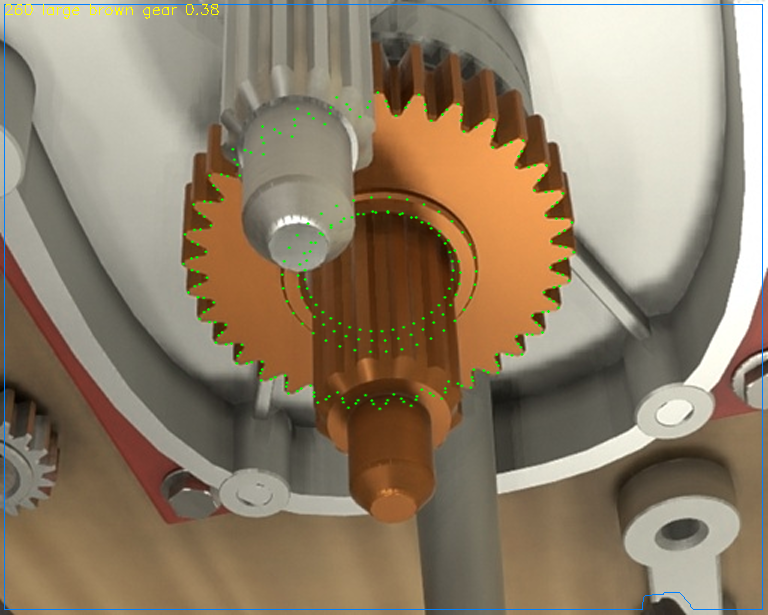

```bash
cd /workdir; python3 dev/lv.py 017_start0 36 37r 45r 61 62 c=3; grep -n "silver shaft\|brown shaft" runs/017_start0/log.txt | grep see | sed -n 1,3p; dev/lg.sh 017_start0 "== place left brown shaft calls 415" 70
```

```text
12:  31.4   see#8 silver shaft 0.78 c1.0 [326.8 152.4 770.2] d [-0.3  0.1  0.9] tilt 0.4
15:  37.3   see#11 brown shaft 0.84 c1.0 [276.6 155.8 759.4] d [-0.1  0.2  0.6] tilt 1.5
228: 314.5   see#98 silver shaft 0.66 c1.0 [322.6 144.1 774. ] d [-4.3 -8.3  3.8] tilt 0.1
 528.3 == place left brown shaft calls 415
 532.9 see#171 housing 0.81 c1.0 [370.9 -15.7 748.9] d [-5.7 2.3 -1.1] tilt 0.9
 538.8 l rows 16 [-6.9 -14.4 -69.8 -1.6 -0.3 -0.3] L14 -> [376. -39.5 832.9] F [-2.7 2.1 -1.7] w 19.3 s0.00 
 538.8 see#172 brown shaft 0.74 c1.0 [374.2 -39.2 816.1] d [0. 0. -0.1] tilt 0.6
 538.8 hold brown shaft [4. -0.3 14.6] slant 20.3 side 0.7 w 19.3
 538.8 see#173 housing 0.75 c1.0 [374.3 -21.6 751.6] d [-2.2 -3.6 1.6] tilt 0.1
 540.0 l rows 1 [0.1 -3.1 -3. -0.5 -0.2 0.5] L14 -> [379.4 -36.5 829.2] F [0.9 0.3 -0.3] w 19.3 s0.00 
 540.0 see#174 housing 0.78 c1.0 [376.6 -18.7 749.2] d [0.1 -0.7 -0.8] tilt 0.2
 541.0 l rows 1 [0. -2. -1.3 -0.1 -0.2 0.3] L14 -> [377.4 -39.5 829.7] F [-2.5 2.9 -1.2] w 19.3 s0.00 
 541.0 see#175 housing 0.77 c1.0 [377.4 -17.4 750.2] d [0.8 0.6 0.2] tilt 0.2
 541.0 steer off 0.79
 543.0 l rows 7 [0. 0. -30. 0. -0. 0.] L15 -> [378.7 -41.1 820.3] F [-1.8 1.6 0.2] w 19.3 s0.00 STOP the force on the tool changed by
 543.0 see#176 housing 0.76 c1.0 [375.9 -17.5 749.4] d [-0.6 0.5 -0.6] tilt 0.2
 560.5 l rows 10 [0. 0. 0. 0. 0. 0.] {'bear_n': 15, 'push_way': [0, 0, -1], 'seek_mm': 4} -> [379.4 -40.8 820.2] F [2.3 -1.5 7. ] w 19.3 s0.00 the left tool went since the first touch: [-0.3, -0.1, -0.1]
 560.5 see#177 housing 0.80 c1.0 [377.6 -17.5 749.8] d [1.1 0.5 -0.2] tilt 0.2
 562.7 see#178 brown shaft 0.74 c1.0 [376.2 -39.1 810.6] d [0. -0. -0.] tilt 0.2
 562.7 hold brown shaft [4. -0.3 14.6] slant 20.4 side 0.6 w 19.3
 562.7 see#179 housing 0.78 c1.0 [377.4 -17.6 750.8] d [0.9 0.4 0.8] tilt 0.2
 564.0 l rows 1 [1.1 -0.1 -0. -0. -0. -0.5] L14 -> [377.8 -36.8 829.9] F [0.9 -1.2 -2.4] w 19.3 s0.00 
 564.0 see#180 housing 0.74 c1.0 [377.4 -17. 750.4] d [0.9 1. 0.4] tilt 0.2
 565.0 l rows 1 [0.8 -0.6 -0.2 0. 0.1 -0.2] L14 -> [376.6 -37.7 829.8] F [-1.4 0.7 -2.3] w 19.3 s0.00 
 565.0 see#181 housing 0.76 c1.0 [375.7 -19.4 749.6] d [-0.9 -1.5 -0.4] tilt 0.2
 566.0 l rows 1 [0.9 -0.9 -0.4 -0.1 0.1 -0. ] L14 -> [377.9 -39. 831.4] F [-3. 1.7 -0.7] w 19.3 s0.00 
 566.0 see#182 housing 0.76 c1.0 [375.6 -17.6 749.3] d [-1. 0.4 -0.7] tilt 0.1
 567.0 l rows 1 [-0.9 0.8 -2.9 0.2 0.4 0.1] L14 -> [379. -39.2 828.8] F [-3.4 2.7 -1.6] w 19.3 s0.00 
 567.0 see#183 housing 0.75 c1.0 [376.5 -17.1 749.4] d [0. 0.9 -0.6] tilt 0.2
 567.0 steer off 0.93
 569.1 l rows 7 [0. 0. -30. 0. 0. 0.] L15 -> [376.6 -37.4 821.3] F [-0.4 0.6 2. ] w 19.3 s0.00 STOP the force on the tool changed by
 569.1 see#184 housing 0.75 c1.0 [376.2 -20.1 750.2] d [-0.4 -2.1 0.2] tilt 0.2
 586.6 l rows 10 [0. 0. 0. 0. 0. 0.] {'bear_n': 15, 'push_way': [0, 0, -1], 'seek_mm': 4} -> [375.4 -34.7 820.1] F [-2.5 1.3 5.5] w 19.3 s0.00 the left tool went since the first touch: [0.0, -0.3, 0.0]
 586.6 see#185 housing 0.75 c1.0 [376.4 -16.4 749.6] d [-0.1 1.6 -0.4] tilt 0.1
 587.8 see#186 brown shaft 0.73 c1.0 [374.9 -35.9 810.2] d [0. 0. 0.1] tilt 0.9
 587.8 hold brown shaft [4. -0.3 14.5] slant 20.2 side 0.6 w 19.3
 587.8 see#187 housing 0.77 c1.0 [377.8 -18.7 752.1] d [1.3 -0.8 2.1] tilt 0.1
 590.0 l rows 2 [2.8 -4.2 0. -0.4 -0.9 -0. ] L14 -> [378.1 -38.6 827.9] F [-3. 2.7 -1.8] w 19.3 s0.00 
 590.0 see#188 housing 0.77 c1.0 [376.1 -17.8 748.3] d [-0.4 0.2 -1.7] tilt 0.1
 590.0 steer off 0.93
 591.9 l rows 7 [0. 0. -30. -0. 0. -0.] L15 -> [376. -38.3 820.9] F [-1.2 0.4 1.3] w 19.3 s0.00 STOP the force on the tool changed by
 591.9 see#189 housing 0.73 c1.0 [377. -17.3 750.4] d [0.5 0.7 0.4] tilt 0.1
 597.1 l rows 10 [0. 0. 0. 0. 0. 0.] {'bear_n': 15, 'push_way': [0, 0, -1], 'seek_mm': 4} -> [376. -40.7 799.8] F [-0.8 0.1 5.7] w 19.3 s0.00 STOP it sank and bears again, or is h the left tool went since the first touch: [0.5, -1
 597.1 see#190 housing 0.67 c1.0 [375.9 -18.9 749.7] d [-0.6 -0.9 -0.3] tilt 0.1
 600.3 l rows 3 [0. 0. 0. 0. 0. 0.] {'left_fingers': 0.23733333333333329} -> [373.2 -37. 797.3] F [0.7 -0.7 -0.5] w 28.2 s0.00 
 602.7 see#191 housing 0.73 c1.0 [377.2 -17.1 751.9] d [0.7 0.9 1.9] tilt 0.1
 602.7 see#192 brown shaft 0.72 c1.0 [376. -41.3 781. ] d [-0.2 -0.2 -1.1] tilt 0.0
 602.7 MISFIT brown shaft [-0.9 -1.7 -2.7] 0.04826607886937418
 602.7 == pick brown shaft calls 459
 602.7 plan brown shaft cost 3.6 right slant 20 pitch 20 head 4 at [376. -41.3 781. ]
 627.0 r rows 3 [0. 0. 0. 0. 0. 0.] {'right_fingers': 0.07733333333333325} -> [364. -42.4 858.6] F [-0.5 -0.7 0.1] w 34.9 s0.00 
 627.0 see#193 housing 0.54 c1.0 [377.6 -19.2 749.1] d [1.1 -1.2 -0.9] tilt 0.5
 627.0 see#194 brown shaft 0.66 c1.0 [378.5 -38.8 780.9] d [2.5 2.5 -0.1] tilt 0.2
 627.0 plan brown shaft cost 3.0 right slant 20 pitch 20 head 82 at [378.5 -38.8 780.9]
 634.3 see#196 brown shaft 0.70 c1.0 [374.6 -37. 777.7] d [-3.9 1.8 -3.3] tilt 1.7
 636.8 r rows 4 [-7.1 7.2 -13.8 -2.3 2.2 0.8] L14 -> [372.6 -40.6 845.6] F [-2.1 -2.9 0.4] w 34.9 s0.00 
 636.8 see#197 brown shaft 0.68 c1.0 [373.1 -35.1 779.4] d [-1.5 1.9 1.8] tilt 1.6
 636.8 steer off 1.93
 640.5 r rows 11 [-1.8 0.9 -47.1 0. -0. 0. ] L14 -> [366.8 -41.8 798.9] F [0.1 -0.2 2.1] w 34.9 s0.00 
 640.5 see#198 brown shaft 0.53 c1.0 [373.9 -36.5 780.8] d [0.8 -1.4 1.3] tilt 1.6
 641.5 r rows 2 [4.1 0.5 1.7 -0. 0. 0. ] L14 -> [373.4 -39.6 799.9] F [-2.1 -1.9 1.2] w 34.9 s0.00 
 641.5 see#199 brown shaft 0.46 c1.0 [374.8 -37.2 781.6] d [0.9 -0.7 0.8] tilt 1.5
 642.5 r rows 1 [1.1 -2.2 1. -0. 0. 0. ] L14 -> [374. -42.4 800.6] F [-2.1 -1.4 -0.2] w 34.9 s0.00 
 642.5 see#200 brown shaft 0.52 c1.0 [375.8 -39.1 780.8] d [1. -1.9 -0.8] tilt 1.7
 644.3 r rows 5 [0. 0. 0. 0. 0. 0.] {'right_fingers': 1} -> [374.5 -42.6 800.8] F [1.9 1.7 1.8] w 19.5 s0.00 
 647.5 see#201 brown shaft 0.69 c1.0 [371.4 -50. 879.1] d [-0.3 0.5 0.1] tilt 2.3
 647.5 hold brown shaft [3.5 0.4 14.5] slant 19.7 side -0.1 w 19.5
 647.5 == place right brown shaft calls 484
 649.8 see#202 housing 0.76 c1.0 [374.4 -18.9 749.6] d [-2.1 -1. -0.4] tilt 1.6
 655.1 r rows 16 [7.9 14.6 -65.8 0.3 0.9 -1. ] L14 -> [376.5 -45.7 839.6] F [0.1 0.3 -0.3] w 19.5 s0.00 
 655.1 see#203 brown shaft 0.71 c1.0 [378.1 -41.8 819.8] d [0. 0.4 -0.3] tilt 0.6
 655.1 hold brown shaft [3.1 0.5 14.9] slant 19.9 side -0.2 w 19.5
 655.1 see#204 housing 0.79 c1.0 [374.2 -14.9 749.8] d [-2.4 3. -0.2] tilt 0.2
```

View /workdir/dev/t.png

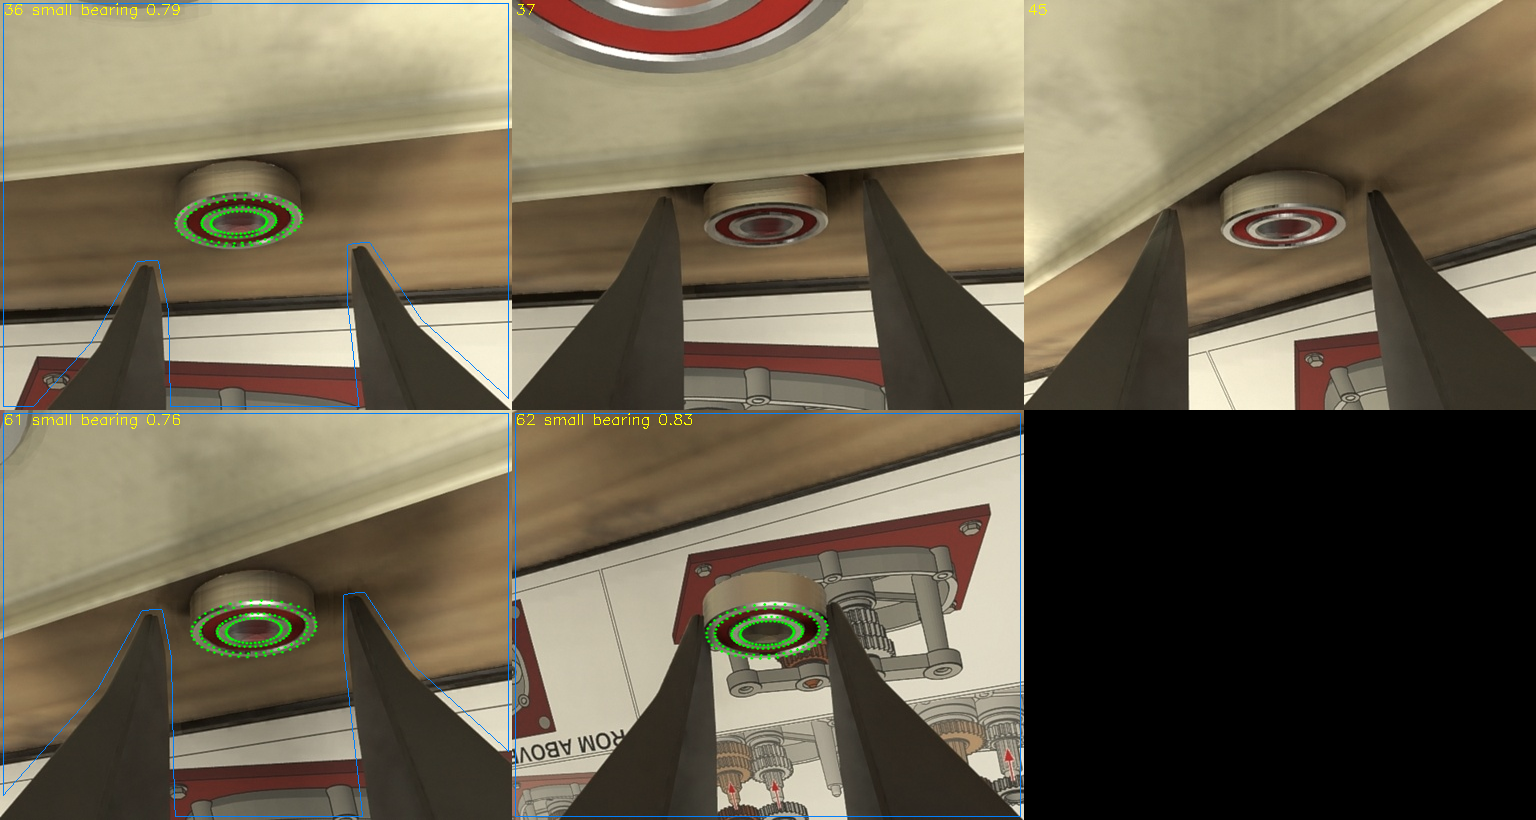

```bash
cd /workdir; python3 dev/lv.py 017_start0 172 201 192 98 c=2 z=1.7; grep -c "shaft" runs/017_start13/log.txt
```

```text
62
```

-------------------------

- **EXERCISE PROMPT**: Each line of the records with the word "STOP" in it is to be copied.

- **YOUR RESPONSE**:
 543.0 l rows 7 [0. 0. -30. 0. -0. 0.] L15 -> [378.7 -41.1 820.3] F [-1.8 1.6 0.2] w 19.3 s0.00 STOP the force on the tool changed by
 569.1 l rows 7 [0. 0. -30. 0. 0. 0.] L15 -> [376.6 -37.4 821.3] F [-0.4 0.6 2. ] w 19.3 s0.00 STOP the force on the tool changed by
 591.9 l rows 7 [0. 0. -30. -0. 0. -0.] L15 -> [376. -38.3 820.9] F [-1.2 0.4 1.3] w 19.3 s0.00 STOP the force on the tool changed by
 597.1 l rows 10 [0. 0. 0. 0. 0. 0.] {'bear_n': 15, 'push_way': [0, 0, -1], 'seek_mm': 4} -> [376. -40.7 799.8] F [-0.8 0.1 5.7] w 19.3 s0.00 STOP it sank and bears again, or is h the left tool went since the first touch: [0.5, -1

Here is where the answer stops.